The innovation economy: The future success of the United States is riding on it

This blog post is an excerpt from my recently published book iInnovate - A guide for engaging in the innovation economy. I wrote the book and started a business, called iInnovate Leadership Network, to help guide, support, and inspire innovators, entrepreneurs, and business builders interested in growing valuable companies that improve the lives of all stakeholders and the communities where they live and work. I believe innovation and entrepreneurship is what has made this country great, and will continue to do so in the future.
Enjoy the read!
The United States has become a great economic power because of its ability to innovate, and enable entrepreneurs to grow companies based on their creativity, drive, and ingenuity. Our laws and culture allow for the free flow of talent and money to game-changing inventions. We celebrate the entrepreneurial spirit and closely guard the American dream. We believe that the rewards of our capitalist society should be available to anyone with the creativity, determination, and hard work to pursue them. Although we clearly have not achieved this objective yet, the United States is the leading innovation economy in the world, and a model that other countries wish to emulate.
The United States, however, cannot take its innovation excellence for granted, as globalization has rapidly enabled other countries to catch up and in some areas even surpass the United States.

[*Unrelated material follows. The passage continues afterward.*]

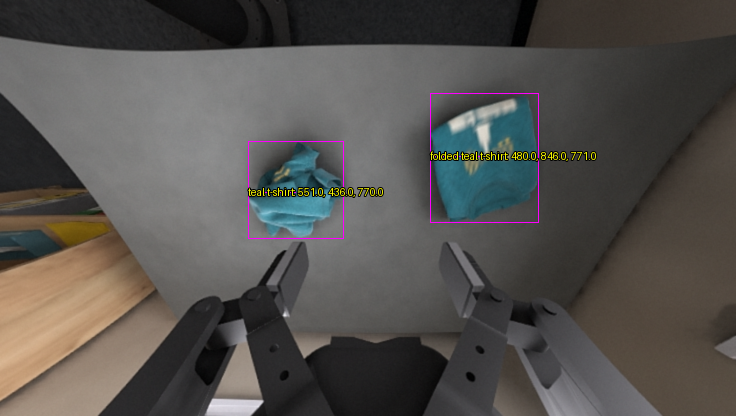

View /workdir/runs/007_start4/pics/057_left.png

A Gallup study based on Census Bureau data, ranked the United States twelfth in 2015 among developed nations in terms of business start-up activity per capita. Even more alarming is that business start-ups have been declining steadily in the United States over the past thirty years, and now annual business deaths outnumber starts.
In order to reverse this trend, and retain our competitive innovation advantage in the world, we will need more people trained and ready to participate in the innovation economy; additional investments in education, new innovation, and entrepreneurship; and the will to include as many individuals as possible in the innovation economy.
This mandate, if you will, is only becoming greater as innovation speeds up the rate of change and greatly alters the way we work and live.
For some, this is a scary proposition. For others, willing to embrace the challenges and opportunities that innovation brings, it is a very exciting time. If you would like to be part of the changes that are inevitably occurring, this is an invitation to come aboard and join the exciting opportunities that await you within the innovation economy. Get started on your own innovation journey so you can be counted as one who claims “iInnovate” and have changed the world for the better.